Can't Happen Here Right? Yeah, Right. [Bumped]

cyprus.jpg
ATHENS — In a move that could set off new fears of contagion
across the euro zone, anxious depositors drained cash from automated teller machines in Cyprus on Saturday, hours after European officials in Brussels required that part of a new 10 billion euro bailout be paid for directly from the bank accounts of ordinary savers. -- Facing Bailout Tax, Cypriots Try to Get Cash Out of Banks
The Thefts Will Stop When We Start Shooting and Hanging the Thieves. Not Before.

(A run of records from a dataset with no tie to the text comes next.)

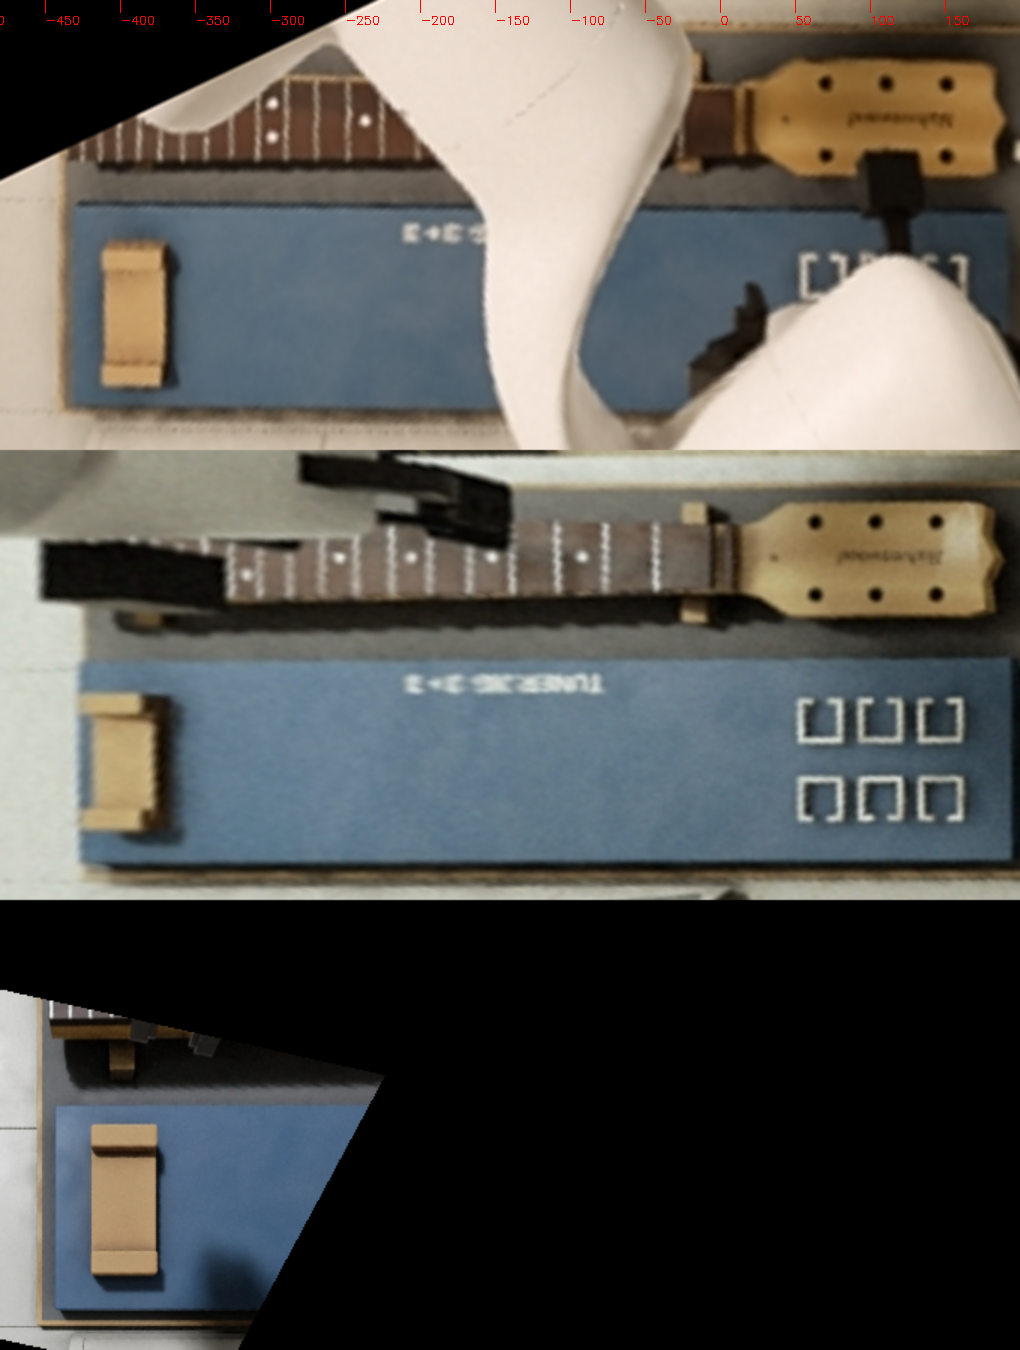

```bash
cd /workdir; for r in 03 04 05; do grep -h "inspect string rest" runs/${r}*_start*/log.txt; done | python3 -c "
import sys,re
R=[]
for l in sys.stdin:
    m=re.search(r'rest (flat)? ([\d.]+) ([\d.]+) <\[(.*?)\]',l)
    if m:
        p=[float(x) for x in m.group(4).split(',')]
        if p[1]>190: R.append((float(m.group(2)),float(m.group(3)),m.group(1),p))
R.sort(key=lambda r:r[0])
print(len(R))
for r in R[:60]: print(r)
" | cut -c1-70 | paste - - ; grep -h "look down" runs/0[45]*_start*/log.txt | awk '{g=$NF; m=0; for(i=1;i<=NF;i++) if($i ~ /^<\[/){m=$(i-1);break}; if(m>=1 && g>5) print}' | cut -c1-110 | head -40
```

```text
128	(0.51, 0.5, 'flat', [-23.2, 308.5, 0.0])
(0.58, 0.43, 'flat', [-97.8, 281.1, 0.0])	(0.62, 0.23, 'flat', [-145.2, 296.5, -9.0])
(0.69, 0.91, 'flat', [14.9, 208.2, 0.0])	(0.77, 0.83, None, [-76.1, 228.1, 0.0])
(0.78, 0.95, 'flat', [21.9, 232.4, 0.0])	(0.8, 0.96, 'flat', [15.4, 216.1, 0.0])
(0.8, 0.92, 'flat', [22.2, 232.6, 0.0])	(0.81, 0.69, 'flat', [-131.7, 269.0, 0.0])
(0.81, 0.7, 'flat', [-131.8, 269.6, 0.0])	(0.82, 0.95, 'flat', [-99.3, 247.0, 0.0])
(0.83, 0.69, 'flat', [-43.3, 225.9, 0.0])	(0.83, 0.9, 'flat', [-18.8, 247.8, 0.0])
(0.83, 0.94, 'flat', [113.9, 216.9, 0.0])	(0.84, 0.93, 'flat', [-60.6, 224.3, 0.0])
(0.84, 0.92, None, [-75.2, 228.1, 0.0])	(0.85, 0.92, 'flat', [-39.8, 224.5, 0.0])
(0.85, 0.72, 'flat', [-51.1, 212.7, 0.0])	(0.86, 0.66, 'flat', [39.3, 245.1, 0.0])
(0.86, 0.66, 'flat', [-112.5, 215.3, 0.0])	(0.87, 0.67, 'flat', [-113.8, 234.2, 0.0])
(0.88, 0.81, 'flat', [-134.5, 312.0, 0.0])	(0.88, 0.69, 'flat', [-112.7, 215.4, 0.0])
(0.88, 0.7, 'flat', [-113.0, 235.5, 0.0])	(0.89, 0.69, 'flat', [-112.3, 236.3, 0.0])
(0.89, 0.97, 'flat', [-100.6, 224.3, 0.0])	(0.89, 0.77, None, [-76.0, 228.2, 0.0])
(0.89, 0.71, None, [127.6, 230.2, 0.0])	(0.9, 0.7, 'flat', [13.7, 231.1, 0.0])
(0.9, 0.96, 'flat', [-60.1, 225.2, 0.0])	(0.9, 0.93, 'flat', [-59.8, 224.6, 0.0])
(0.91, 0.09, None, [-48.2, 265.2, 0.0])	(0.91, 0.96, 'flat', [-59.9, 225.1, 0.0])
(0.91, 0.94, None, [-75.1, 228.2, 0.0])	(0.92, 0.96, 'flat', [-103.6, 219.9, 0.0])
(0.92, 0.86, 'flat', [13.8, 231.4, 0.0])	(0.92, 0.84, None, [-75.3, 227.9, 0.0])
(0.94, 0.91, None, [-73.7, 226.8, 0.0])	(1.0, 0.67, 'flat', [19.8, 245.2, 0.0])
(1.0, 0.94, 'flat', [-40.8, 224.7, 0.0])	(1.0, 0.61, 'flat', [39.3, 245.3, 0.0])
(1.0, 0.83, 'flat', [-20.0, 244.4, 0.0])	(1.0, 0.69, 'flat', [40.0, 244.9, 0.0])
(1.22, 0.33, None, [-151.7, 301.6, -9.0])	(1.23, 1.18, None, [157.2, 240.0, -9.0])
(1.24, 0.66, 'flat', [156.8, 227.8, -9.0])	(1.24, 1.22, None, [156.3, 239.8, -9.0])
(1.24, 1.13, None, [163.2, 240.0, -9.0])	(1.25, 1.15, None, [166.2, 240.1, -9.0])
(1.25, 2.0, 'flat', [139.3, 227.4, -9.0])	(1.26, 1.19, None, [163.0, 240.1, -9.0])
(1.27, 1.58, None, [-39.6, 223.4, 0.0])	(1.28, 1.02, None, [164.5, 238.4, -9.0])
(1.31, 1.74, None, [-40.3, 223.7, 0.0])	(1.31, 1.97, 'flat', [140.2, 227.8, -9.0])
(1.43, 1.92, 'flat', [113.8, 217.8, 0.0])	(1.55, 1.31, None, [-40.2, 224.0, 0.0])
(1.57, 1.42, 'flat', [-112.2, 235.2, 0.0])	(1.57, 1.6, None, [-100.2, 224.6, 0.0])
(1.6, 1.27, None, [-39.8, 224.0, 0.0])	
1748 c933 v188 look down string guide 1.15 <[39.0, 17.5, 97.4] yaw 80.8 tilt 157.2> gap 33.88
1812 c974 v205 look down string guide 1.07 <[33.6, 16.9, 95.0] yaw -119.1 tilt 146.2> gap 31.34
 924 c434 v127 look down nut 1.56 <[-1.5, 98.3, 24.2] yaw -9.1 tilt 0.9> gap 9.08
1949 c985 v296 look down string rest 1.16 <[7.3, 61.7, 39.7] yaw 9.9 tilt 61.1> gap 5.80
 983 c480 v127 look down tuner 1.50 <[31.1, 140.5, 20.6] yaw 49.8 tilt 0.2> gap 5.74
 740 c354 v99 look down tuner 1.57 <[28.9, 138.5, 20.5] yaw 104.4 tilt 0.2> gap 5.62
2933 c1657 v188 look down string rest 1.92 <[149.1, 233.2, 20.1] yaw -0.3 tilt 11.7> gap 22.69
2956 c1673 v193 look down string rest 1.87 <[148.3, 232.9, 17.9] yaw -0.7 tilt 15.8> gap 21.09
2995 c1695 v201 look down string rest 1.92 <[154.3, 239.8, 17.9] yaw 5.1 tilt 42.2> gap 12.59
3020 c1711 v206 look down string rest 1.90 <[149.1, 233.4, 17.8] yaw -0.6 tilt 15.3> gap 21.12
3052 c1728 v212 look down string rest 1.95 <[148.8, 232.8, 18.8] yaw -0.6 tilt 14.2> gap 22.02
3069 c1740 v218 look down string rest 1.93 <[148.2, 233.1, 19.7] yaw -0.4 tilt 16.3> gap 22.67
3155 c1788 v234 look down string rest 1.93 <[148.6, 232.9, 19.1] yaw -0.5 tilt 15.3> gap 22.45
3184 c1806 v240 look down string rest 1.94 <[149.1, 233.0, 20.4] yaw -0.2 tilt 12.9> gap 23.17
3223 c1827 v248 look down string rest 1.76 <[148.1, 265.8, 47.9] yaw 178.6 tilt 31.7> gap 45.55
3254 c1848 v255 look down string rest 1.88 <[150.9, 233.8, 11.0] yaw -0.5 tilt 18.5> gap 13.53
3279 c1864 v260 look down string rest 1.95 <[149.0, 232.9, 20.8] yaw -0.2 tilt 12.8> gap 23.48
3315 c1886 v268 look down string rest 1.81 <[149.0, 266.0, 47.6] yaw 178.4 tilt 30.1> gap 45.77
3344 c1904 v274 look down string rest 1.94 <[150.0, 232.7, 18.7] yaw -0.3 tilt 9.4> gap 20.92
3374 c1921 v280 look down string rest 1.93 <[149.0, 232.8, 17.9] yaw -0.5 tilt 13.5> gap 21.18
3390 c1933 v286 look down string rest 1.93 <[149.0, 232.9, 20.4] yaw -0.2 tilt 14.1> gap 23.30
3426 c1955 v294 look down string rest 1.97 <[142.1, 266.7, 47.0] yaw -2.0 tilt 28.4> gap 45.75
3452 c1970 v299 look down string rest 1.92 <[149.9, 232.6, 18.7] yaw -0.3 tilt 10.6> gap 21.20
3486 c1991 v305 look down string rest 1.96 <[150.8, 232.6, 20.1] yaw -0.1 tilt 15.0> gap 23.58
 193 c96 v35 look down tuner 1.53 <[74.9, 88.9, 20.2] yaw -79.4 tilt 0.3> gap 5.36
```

Posted by gerardvanderleun at March 18, 2013 12:03 PM. This is an entry on the sideblog of American Digest: Check it out.

Your Say

Here we go.

Posted by: Rob De Witt at March 16, 2013 6:16 PM

They should just redesign the symbol for the Euro (€) as a hammer and sickle with two vertical lines.

Posted by: Mike at March 16, 2013 7:20 PM

What Rob said.

I'm cleaning my two empty water barrels tomorrow.

I wonder what Monday will look like in America?

Posted by: TmjUtah at March 16, 2013 9:00 PM

Posted by: B Lewis at March 16, 2013 10:30 PM

News report on 25 March, Nicosia, Cyprus: Severe shortages of rope and cordage reported across the country.

I am saying now and have said before that the real solution to this problem is to make every single employee of every bank who has any decision-making authority whatsoever completely penniless; confiscate all money, real property and all chattels except for the (cheap) clothes on their backs. And make it illegal, punishable by life without parole, for them ever to handle anyone else's money again, for any reason.

Use the assets thus gained to fix some of the mess they have made. And, of course, another part of the solution is for all First World governments to collectively tell each and every bank to which they owe money to go and do something anatomically impossible.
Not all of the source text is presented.